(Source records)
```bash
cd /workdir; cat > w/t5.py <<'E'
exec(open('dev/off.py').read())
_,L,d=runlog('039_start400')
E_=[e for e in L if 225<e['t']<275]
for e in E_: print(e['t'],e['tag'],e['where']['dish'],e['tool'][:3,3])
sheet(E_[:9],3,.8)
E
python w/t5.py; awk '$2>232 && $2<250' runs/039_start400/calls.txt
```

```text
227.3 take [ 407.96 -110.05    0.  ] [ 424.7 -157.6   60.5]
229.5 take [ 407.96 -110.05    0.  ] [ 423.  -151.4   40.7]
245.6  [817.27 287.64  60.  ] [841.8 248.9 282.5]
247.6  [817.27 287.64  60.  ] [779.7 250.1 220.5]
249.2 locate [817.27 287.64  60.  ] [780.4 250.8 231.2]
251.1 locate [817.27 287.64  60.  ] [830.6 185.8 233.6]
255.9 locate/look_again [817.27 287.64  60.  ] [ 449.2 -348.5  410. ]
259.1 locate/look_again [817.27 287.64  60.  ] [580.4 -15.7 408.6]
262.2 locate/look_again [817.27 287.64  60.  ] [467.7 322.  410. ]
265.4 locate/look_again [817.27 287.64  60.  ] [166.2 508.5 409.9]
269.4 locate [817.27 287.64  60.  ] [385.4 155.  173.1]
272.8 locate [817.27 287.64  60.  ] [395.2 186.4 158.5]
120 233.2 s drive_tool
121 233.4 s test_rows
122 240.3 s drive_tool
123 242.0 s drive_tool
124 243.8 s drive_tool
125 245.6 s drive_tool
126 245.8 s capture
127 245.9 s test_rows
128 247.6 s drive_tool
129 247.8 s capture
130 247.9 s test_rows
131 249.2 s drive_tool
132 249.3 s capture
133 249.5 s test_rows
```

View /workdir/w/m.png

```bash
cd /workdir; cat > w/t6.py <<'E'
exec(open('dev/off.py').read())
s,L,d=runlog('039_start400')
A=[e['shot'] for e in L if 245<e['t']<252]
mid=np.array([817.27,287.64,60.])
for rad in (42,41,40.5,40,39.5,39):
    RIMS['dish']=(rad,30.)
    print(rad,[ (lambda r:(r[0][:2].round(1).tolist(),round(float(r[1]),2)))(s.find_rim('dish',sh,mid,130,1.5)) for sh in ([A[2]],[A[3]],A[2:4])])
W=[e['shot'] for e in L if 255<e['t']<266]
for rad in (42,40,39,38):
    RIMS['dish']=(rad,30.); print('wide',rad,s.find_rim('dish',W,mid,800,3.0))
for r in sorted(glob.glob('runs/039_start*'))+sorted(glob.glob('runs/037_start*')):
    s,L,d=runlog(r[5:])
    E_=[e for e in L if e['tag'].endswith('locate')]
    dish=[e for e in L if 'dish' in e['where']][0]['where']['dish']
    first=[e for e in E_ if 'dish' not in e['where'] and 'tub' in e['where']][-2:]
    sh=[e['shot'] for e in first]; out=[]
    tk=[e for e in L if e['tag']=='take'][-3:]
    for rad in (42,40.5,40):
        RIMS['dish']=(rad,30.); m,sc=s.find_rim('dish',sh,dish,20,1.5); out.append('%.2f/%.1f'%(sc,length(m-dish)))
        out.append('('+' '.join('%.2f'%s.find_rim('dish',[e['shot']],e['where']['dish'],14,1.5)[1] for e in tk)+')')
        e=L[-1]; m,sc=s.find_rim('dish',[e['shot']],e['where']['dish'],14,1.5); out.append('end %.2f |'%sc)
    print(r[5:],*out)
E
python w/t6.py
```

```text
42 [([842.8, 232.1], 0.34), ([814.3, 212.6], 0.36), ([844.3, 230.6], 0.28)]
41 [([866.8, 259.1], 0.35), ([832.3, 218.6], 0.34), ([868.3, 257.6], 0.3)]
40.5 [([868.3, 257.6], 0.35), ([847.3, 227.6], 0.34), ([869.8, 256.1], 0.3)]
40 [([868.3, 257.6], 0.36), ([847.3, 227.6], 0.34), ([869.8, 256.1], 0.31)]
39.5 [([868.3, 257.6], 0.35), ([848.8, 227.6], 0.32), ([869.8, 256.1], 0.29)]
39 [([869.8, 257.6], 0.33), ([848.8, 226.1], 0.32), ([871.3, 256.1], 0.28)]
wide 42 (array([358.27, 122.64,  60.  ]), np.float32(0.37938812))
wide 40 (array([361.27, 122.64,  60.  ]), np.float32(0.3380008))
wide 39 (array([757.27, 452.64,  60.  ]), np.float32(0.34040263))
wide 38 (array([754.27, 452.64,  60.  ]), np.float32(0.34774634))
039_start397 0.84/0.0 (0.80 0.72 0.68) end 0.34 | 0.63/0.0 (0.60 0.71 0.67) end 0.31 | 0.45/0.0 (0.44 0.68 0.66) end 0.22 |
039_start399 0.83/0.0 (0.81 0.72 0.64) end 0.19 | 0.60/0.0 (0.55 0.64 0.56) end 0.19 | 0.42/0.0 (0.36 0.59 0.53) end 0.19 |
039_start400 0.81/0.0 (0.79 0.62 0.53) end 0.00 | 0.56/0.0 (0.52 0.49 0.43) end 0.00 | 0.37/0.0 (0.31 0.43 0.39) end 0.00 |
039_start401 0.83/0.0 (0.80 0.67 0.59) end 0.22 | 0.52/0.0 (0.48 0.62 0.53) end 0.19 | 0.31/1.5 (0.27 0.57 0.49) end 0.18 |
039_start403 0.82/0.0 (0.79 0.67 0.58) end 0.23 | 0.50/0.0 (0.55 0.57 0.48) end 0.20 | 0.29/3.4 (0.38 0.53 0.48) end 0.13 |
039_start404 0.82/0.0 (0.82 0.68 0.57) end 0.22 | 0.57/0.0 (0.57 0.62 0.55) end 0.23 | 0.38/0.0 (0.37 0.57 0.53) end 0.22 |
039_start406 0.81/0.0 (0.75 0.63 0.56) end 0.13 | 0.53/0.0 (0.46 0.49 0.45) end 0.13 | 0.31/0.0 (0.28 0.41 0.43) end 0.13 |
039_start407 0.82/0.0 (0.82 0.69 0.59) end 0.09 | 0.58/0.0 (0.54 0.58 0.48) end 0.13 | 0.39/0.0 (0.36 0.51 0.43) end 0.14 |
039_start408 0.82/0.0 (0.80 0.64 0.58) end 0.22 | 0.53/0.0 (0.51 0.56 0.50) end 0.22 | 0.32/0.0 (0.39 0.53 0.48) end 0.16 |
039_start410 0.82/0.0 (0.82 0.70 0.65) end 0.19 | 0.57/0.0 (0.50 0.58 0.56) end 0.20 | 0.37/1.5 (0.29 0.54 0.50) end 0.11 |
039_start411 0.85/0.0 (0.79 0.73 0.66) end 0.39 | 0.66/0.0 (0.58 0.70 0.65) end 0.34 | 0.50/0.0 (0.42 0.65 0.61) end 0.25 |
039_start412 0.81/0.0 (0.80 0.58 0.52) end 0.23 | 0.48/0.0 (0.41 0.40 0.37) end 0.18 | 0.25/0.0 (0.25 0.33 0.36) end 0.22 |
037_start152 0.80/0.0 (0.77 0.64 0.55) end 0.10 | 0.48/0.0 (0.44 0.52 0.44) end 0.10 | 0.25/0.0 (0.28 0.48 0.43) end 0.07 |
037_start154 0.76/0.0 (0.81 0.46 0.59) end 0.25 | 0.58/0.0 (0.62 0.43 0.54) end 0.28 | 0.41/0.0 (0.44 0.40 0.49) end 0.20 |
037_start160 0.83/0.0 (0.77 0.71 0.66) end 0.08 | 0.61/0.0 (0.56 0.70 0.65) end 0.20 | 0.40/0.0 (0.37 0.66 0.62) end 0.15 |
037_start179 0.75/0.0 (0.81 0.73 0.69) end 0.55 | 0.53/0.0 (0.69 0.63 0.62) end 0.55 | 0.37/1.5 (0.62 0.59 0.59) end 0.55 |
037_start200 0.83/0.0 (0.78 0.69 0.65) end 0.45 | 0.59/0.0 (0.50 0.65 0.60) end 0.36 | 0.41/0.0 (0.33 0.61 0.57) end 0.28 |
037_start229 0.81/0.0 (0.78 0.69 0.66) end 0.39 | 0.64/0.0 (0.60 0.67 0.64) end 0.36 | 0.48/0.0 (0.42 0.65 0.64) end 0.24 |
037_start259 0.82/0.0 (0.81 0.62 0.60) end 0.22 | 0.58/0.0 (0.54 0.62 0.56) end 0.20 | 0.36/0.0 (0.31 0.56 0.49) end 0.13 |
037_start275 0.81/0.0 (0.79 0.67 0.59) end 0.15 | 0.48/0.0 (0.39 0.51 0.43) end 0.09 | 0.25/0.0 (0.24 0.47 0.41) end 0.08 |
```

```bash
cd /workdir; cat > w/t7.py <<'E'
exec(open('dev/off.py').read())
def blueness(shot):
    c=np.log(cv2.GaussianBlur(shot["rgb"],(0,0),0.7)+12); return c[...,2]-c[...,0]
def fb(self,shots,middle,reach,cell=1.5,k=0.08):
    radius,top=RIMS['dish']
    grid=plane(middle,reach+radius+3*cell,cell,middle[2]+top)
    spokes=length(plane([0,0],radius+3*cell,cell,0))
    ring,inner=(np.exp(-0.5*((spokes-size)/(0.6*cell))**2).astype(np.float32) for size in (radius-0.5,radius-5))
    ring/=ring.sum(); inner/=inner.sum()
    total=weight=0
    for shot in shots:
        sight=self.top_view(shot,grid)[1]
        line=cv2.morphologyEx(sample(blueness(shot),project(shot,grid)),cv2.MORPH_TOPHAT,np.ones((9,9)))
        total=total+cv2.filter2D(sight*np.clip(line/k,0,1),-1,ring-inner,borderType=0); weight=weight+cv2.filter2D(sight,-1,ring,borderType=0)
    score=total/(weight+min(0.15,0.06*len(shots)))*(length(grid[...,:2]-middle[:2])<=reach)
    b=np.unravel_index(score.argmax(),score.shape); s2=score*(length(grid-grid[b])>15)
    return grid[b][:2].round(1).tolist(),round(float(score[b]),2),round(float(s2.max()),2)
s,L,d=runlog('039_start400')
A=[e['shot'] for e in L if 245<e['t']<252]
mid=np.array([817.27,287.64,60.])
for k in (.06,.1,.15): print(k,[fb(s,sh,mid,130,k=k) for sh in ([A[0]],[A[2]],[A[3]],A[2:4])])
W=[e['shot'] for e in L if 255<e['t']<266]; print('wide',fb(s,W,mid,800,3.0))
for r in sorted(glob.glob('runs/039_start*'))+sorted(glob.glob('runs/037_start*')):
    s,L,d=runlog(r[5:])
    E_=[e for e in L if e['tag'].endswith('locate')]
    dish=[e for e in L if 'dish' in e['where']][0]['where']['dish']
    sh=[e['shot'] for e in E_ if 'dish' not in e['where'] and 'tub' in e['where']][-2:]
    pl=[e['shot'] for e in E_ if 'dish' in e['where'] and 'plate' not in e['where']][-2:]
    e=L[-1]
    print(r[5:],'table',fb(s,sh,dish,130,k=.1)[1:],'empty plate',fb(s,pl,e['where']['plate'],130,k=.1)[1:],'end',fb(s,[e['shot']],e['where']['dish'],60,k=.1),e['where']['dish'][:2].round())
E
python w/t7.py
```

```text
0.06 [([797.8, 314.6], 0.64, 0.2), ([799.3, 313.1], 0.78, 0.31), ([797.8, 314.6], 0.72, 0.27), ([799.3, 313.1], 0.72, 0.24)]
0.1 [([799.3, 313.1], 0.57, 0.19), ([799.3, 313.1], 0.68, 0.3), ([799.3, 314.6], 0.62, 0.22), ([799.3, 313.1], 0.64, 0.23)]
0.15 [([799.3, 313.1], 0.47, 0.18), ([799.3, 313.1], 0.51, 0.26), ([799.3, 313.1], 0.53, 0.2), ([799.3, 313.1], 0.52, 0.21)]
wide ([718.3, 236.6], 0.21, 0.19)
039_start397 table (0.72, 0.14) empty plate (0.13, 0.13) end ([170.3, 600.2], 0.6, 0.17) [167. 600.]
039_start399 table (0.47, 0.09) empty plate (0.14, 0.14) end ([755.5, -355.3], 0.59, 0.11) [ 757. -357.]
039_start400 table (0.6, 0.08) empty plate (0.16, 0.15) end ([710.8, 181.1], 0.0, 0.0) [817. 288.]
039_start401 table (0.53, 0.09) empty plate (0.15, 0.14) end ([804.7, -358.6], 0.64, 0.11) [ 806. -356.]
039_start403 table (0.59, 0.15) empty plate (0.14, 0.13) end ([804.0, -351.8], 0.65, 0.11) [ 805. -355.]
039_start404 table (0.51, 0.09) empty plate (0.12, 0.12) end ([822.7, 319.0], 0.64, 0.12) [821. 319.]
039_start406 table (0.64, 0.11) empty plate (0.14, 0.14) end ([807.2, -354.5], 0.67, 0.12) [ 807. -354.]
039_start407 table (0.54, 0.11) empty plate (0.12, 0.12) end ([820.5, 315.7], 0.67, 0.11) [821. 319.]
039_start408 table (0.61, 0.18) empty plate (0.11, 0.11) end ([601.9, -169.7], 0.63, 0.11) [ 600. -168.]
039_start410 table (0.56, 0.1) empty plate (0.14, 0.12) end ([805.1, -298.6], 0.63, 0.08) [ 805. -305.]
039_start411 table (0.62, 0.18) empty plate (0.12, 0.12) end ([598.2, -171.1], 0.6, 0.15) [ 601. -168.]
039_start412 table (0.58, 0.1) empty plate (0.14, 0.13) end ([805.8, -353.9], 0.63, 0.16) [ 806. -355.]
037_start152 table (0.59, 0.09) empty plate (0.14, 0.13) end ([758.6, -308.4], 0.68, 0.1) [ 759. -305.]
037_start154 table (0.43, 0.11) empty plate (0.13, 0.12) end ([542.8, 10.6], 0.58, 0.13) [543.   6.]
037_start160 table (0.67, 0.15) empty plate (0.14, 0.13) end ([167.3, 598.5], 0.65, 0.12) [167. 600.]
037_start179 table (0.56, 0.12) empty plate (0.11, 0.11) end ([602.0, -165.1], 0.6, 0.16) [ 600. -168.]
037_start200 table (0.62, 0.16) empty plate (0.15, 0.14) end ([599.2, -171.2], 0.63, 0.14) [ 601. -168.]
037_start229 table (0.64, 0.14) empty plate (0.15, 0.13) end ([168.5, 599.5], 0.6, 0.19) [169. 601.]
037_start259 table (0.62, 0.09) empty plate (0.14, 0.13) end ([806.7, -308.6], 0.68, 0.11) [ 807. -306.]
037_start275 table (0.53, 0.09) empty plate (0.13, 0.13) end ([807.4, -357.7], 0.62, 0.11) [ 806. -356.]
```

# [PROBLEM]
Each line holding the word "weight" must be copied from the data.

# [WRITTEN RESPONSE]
    total=weight=0
        total=total+cv2.filter2D(sight*np.clip(line/k,0,1),-1,ring-inner,borderType=0); weight=weight+cv2.filter2D(sight,-1,ring,borderType=0)
    score=total/(weight+min(0.15,0.06*len(shots)))*(length(grid[...,:2]-middle[:2])<=reach)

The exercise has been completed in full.